Speaking of deranged lunatics, I love this one...

R: "Ed is psychotic and should be [on Prozac / in a mental institution / etc].
A: So wait, you didn't hear about the deplorable working conditions I wouldn't wish upon my worst enemy? Are you taking my celebratory joke songs way too seriously? If I have evidence and SWORN affidavits (one even NOTARIZED) from 2 different witnesses/patients in hand for some of the problems that I had to face but was swept under the rug by the owner and someone who calls herself "the boss", let me ask you...

WHO IS THE PSYCHOTIC ONE NOW?

I am seriously baffled when I say that I can bring up a hazard or violation multiple times but have that ignored, but I get the full blame for a minor mistake that has someone else's initials on their certification worksheet, which if "the so-called boss" acted like an actual boss or the owner would take charge and work with the landlord to fix some of the problems after paying $$$$ in rent (I saw the lease agreement and am still surprised that they are low-balling MetroPyongyang), I wouldn't have had to done ANY of the reporting I did, and it's despicable to see that the only way it got resolved was me quitting, having a guilty conscience and resorted to telling the government about the problems of MetroPyongyang instead and not even being around to enjoy the fruits of my labor.

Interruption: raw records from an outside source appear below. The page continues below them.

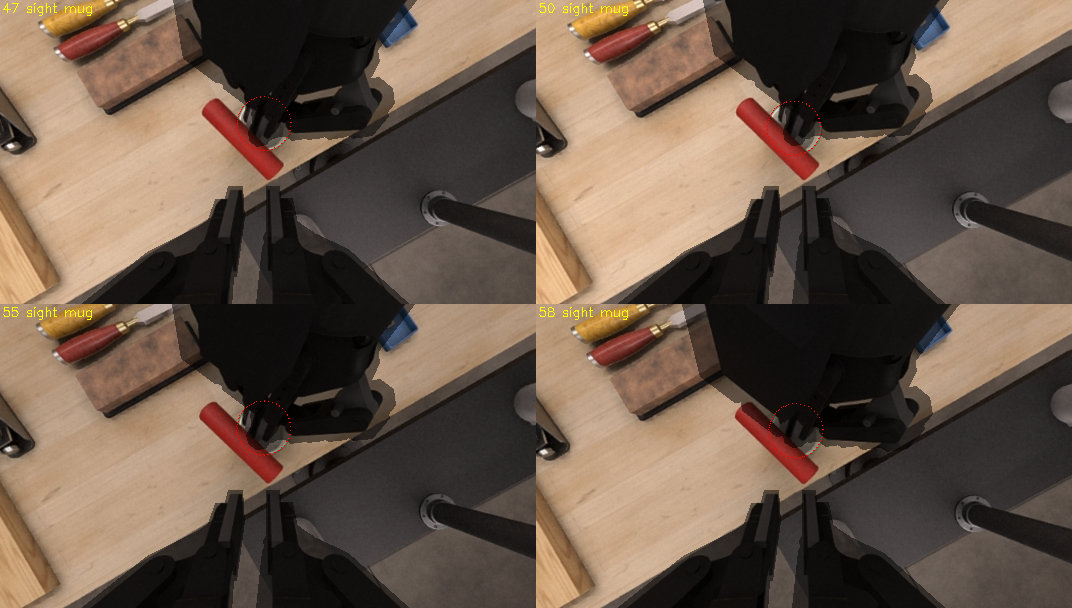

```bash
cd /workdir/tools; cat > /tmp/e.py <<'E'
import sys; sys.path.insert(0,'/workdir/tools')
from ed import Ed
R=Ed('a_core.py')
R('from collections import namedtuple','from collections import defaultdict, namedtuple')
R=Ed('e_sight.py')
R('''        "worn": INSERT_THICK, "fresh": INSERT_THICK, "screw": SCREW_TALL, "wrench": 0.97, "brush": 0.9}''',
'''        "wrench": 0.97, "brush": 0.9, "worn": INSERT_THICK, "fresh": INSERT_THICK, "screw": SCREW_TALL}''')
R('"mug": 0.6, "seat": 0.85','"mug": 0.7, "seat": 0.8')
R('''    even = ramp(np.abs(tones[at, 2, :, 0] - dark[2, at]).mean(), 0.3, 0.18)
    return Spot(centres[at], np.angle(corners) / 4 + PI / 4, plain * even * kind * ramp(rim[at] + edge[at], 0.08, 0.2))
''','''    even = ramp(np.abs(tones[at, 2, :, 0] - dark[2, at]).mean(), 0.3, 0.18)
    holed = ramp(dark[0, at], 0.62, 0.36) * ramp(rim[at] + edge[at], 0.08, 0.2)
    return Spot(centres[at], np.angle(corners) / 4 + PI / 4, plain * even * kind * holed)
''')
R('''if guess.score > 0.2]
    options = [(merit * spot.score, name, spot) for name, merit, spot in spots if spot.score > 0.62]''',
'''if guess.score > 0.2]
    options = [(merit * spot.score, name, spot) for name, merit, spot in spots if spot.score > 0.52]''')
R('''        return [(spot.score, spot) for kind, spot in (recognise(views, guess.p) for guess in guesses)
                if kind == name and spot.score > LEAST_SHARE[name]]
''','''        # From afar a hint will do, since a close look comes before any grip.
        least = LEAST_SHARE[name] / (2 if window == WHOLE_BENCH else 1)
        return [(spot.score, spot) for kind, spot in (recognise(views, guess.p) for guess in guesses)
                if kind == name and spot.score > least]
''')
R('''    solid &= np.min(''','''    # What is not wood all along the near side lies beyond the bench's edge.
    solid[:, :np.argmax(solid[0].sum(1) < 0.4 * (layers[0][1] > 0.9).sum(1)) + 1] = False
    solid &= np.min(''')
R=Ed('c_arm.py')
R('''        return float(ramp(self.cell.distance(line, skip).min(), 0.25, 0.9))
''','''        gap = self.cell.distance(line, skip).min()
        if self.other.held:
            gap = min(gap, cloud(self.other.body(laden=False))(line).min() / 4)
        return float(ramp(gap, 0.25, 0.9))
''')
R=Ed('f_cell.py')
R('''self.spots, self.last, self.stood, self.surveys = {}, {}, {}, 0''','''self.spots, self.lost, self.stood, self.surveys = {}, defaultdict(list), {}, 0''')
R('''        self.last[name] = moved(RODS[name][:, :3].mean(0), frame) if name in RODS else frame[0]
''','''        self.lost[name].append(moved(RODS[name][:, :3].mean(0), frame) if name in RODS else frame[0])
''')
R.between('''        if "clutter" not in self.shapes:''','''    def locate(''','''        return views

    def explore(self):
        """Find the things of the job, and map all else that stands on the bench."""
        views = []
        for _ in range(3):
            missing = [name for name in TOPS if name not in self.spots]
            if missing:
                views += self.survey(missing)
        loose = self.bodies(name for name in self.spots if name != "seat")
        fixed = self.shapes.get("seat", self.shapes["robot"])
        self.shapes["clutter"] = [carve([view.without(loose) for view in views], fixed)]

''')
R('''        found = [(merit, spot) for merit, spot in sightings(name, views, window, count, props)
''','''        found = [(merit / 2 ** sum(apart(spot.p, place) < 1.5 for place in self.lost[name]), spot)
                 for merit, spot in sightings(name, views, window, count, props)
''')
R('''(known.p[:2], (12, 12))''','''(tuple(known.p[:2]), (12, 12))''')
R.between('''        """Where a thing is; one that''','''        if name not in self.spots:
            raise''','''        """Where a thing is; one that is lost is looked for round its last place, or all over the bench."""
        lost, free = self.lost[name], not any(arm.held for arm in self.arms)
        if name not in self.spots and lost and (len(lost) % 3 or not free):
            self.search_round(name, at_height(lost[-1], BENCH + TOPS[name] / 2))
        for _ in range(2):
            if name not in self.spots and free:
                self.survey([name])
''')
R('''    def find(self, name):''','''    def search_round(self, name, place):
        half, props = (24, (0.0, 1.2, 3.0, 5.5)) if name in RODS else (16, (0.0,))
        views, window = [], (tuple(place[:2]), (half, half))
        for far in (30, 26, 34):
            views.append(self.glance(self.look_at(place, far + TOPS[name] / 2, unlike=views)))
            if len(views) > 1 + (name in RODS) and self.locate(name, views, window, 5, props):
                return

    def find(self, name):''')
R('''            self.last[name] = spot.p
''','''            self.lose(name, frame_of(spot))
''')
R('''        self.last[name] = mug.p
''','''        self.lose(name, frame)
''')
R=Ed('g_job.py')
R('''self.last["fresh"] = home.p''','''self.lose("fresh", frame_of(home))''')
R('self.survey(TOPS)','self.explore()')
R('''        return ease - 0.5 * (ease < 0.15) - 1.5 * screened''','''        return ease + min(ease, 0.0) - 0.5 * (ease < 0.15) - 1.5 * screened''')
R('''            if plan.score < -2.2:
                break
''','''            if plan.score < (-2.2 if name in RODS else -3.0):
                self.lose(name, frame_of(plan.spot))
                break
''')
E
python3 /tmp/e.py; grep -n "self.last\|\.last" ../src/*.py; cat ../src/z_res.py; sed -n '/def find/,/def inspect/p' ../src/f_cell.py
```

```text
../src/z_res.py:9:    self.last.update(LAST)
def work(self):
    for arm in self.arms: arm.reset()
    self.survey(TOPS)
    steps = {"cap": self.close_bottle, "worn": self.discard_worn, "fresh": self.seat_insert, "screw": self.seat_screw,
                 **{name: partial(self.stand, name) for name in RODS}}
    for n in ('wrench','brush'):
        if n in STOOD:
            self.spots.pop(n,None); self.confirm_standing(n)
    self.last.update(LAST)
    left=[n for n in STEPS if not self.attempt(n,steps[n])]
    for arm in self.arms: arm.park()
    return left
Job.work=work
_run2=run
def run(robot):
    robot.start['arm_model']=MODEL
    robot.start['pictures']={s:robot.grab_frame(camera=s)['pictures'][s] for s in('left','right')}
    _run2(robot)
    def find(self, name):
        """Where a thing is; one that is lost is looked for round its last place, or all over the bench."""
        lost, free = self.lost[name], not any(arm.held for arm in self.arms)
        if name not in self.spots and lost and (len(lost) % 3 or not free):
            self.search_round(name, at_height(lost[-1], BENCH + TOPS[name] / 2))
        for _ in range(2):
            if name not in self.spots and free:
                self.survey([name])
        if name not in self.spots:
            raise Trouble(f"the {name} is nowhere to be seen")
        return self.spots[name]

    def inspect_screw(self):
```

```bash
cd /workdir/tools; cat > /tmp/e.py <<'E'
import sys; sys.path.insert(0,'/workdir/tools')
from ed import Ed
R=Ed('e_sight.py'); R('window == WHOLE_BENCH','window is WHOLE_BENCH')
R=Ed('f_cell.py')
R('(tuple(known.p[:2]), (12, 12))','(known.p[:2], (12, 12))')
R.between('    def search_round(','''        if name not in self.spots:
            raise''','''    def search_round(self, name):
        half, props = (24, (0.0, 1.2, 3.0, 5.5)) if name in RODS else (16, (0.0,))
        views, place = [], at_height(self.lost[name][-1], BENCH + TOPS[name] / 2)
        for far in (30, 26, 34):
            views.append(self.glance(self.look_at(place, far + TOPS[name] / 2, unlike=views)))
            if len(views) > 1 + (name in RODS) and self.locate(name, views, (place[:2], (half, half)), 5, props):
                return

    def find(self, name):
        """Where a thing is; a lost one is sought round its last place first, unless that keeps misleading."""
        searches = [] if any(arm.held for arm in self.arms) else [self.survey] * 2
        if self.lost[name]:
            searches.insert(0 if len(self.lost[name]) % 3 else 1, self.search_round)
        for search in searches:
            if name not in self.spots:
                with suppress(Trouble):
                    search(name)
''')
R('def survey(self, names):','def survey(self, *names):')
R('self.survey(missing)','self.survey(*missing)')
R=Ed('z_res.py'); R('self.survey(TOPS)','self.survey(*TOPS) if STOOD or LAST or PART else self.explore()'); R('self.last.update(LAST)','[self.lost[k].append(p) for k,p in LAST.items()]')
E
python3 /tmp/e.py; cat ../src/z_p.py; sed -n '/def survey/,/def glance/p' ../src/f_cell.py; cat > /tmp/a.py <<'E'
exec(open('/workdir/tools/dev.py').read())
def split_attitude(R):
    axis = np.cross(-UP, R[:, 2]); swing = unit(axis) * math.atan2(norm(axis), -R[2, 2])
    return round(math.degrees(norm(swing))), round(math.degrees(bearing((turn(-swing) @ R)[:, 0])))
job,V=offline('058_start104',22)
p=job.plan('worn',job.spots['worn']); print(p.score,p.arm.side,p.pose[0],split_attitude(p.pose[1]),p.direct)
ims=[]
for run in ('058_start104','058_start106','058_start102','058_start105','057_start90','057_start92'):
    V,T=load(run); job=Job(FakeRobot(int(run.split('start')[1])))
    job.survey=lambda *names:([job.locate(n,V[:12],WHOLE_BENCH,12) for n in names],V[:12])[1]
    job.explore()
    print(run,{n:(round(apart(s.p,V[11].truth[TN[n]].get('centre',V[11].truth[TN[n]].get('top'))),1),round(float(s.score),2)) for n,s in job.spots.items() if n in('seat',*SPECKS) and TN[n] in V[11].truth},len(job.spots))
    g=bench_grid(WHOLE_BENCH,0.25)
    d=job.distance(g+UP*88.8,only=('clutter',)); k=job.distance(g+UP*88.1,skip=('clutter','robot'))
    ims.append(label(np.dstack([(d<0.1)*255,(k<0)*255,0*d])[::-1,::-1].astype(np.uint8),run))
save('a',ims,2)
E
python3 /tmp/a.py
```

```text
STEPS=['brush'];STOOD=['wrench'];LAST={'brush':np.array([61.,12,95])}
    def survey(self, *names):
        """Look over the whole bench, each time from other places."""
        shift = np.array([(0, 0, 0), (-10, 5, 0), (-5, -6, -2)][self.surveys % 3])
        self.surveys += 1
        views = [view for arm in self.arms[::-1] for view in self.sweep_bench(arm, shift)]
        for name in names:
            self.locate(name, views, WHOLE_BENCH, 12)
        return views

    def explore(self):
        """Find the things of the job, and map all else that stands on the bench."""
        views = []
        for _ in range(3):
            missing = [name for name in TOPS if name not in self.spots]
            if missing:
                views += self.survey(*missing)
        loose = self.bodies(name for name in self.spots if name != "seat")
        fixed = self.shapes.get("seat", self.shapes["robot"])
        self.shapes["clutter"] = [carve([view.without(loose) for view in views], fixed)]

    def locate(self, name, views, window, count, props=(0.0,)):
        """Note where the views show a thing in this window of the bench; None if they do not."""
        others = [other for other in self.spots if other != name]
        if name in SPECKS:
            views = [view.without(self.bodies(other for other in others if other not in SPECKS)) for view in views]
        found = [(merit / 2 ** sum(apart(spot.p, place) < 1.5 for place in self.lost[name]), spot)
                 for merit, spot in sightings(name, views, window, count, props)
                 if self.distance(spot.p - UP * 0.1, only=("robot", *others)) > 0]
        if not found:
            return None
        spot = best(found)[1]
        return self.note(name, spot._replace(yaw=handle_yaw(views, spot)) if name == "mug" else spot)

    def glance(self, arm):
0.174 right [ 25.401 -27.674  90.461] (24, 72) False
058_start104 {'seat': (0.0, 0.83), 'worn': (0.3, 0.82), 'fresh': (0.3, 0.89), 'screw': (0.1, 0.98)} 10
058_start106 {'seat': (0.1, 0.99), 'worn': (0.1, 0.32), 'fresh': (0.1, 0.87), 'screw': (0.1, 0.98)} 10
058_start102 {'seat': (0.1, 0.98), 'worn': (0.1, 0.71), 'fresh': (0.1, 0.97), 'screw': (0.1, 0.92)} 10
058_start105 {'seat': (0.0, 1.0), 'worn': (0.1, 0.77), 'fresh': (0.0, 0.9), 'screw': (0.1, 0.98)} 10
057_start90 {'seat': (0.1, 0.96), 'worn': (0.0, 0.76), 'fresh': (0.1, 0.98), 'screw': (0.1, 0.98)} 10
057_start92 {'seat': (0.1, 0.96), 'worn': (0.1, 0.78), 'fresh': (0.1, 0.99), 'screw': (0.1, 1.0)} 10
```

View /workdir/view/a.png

If I am crazy for wanting a safer, equitable workplace where everybody is equally respected instead of a hostile, unsafe environment where everybody hides behind their titles and tells their employees to mindlessly eat their s**t, please, I'd be HAPPY to put on that straitjacket and sit in that padded room for the rest of my life. Please also give me some Eskalith; Prozac won't do nothing for how crazy I must apparently be!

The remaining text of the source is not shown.